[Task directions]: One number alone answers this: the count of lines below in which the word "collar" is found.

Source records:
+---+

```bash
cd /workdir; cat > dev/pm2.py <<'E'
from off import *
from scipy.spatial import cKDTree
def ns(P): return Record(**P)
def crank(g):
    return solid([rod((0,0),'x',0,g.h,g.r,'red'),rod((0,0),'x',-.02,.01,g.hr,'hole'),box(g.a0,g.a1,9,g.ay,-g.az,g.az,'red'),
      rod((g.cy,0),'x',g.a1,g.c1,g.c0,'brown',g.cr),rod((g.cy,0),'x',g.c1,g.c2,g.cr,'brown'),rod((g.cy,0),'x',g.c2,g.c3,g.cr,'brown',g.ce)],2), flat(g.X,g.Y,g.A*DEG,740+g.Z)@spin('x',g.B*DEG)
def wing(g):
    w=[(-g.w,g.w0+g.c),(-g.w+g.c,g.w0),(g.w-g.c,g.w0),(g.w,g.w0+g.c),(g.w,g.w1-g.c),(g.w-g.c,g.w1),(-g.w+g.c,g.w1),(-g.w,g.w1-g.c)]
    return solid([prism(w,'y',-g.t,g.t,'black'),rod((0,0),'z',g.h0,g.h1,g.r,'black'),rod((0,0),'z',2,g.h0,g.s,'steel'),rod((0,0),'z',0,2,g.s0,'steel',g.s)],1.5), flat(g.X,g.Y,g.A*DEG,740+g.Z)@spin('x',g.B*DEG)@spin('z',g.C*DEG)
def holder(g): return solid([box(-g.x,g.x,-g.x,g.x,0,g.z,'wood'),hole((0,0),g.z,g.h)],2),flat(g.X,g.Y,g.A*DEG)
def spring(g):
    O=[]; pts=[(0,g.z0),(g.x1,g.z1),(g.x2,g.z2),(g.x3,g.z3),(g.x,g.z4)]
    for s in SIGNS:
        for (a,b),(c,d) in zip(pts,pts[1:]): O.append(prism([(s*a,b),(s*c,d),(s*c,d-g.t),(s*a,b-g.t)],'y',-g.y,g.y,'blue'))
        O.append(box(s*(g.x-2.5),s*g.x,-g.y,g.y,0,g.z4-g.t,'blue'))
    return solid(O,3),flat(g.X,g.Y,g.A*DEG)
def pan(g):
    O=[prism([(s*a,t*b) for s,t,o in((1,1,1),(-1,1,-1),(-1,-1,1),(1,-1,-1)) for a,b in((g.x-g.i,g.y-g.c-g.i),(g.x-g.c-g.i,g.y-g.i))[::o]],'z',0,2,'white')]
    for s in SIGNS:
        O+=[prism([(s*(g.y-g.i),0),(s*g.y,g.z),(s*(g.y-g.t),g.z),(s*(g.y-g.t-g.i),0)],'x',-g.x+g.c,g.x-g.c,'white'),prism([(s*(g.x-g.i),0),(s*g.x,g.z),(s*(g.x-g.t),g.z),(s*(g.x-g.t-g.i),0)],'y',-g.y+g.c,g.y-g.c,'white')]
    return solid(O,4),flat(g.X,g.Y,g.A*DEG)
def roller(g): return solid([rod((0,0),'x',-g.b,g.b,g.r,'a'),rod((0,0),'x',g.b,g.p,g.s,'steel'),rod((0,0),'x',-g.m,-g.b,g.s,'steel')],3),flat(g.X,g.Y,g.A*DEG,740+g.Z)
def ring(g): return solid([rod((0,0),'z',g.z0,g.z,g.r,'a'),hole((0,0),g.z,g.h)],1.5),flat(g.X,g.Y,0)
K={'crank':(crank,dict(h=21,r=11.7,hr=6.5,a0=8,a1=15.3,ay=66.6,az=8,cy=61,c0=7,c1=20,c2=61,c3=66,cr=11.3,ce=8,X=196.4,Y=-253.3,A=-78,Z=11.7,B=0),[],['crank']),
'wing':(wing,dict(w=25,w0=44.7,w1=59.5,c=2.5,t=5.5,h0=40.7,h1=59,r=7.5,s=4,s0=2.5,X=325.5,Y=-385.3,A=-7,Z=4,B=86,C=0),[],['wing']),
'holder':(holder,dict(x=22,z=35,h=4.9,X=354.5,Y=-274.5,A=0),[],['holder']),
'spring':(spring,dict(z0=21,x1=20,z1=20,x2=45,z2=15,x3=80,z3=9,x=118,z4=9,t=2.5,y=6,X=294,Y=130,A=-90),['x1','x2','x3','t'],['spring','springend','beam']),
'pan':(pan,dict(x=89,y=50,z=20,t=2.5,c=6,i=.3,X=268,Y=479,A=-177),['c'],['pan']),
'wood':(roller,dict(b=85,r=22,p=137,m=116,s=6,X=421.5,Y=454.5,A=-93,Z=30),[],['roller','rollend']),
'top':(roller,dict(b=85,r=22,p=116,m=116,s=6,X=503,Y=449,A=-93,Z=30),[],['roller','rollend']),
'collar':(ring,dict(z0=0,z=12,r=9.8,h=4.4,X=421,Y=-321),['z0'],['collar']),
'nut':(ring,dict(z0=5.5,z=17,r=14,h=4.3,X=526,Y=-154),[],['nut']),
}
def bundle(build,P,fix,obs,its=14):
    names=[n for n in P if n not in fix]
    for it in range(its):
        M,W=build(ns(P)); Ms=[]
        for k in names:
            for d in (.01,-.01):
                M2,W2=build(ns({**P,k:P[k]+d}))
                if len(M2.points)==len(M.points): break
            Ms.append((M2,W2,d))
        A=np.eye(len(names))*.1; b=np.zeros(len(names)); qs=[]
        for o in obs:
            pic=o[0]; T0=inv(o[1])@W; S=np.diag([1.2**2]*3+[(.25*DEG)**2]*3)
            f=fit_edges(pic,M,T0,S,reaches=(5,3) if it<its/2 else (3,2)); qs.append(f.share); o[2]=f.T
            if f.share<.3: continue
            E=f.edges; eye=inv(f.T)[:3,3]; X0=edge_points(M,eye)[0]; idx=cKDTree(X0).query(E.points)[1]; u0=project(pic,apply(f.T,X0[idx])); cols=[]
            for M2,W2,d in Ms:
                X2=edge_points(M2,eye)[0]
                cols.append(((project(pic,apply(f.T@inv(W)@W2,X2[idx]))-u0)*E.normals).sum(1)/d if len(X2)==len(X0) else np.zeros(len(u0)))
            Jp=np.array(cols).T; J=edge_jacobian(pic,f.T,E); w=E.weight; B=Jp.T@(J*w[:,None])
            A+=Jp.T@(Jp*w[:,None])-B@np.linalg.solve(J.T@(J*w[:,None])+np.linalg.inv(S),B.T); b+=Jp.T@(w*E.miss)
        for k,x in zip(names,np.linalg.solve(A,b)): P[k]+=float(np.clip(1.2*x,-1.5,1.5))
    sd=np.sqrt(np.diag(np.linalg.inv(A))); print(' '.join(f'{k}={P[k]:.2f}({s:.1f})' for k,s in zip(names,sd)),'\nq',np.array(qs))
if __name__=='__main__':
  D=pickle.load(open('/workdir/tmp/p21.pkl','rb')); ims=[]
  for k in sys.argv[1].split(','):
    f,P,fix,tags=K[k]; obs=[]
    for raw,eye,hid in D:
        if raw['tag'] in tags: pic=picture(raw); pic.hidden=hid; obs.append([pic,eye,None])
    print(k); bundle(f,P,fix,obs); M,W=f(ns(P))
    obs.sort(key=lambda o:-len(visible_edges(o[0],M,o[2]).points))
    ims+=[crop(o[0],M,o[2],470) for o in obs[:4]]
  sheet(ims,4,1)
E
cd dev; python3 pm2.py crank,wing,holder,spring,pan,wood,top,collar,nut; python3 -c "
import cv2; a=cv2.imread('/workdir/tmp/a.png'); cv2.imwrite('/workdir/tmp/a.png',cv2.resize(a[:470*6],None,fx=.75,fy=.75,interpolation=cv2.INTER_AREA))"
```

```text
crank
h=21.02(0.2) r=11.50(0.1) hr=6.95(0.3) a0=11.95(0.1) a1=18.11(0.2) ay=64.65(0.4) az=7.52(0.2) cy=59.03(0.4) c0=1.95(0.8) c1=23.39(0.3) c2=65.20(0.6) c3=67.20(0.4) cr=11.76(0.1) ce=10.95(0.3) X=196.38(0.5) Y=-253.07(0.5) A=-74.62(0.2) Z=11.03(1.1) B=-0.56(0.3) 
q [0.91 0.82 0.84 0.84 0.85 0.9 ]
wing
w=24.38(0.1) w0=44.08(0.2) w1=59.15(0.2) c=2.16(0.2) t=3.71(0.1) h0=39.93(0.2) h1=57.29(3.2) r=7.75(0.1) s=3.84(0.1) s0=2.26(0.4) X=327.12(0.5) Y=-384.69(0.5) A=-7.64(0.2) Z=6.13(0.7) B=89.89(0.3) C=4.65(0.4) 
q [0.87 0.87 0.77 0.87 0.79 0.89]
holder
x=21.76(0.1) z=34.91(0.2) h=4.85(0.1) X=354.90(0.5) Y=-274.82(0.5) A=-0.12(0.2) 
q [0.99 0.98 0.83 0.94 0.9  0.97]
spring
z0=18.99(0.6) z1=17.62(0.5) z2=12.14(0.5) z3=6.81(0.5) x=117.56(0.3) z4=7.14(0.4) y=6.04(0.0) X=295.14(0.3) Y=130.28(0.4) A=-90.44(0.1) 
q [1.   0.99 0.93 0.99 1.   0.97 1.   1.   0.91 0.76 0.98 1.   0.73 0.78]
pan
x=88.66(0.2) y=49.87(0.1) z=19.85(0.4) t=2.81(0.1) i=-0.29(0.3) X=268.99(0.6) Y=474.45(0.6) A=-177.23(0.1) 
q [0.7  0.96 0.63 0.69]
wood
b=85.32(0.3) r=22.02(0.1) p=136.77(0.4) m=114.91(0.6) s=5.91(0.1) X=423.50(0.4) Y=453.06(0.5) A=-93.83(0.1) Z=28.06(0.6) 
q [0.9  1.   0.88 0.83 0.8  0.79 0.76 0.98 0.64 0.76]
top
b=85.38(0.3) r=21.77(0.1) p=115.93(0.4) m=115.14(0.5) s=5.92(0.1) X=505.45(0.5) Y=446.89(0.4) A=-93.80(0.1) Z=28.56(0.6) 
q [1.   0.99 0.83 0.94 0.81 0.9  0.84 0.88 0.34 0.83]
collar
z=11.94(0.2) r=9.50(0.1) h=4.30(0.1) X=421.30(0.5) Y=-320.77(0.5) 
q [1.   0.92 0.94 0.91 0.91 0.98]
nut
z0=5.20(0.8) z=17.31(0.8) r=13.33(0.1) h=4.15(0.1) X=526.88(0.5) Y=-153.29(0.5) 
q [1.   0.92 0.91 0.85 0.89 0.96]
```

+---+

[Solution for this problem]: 3